Ten osad na ścinakach jest tłusty.
W końcu to zapewne wytrącone oleje fuzlowe.
Zapchany zlew w kuchni udrażnia się krecikiem, czyli również i tłuszcze.
Ciekawe tylko jak zachowa się Cu w tak silnej zasadzie ?
"Błogosławieni Ci którzy nie patrzą na swiat poprzez pryzmat wiedzy wpojonej" - stratos
"Jeżeli w ogóle warto coś robić, to warto to robić dobrze" - Albert Einstein
aparatura do destylacji

Awatar użytkownika
czornulek
101%
101%
Posty: 1065
Rejestracja: 2009-01-04, 17:00
Lokalizacja: Bielsko-Biała

Post autor: czornulek » 2012-02-07, 19:09

Zrób test na drucie miedzianym :?:
Nie potrzebuję się dobrze bawić, żeby pić alkohol.

piast145
101%
101%
Posty: 140
Rejestracja: 2010-02-21, 19:57
Lokalizacja: lublin

Post autor: piast145 » 2012-02-07, 19:10

Witam .Kolego Stratos kiedyś pracowałem w gorzelni i miedziane rury tace ,którymi spływał przelany destylat oraz całą kolumnę czyściliśmy rozcieńczonym kwasem solnym potem płukanie.
piast145

Awatar użytkownika
masato
60%
60%
Posty: 213
Rejestracja: 2011-09-24, 02:55
Lokalizacja: Kalisz

Post autor: masato » 2012-02-08, 17:05

Jak bardzo rozcieńczonym?
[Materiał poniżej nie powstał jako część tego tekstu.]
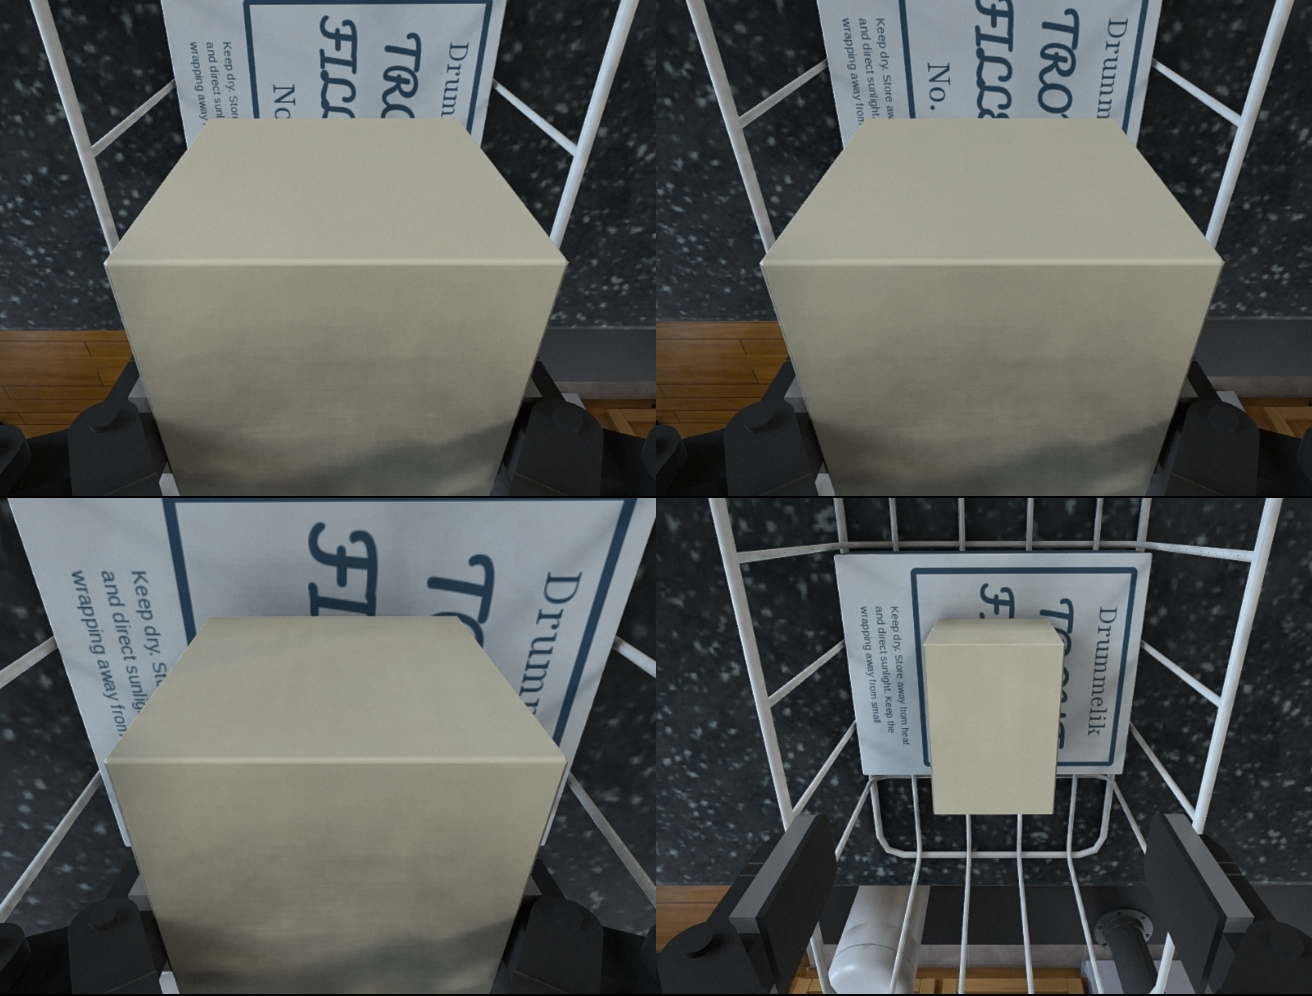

I jakie stężenie miał ten kwas solny początkowo?
Pozdro dziewczyny...

Awatar użytkownika
czornulek
101%
101%
Posty: 1065
Rejestracja: 2009-01-04, 17:00
Lokalizacja: Bielsko-Biała

Post autor: czornulek » 2012-02-08, 17:31

U mnie na byłej firmie myli wentylacje kwasem solnym HCl (było czuć po zapachu i się pienił), na zapach dam mu 5%, najpierw zrób testy, szkoda sprzętu, mogę się mylić.
Nie potrzebuję się dobrze bawić, żeby pić alkohol.

Awatar użytkownika
stratos
101%
101%
Posty: 682
Rejestracja: 2010-11-04, 20:18
Lokalizacja: Północne Mazowsze
Kontaktowanie:

Post autor: stratos » 2012-02-08, 18:30

Tak też uczynię.
"Błogosławieni Ci którzy nie patrzą na swiat poprzez pryzmat wiedzy wpojonej" - stratos
"Jeżeli w ogóle warto coś robić, to warto to robić dobrze" - Albert Einstein
aparatura do destylacji

piast145
101%
101%
Posty: 140
Rejestracja: 2010-02-21, 19:57
Lokalizacja: lublin

Post autor: piast145 » 2012-02-08, 18:57

Witam .Nie znam stężenia roztworu ,bo robiono go stwierdzając doświadczalnie ,żeby nie był za bardzo stężony .Człowiek ,który mył w rękawicach czasami roztwór dostawał się na gołe dłonie to mówił ,że czuje delikatne działanie kwasu [a z kwasem miał do czynienia].
piast145

furman

Post autor: furman » 2012-04-04, 10:16

Panowie, zrobiłem sobie nowiutką kolumienkę z płaszczem :) Spawy wytrawiłem. Teraz chciałbym wyczyścić wszystko od środka. Plan jest taki: za pierwszym razem rozrobiłbym 5 litrów wody z kretem ( kreta tak z pół szklanki ) na zimno. Całość wlał do Kega i gotował z 30 minut z refluksem. Następnie przepłukał zimna wodą. Uzupełnił 5 litrami wody i 2 butelkami octu. I znów na ogień na 30 minut. I znów płukanko. Jak myślicie czy po takich zabiegach mogę śmiało ładować sprężynki i rektyfikować oraz mieć nadzieję że nie będzie posmaku metalicznego?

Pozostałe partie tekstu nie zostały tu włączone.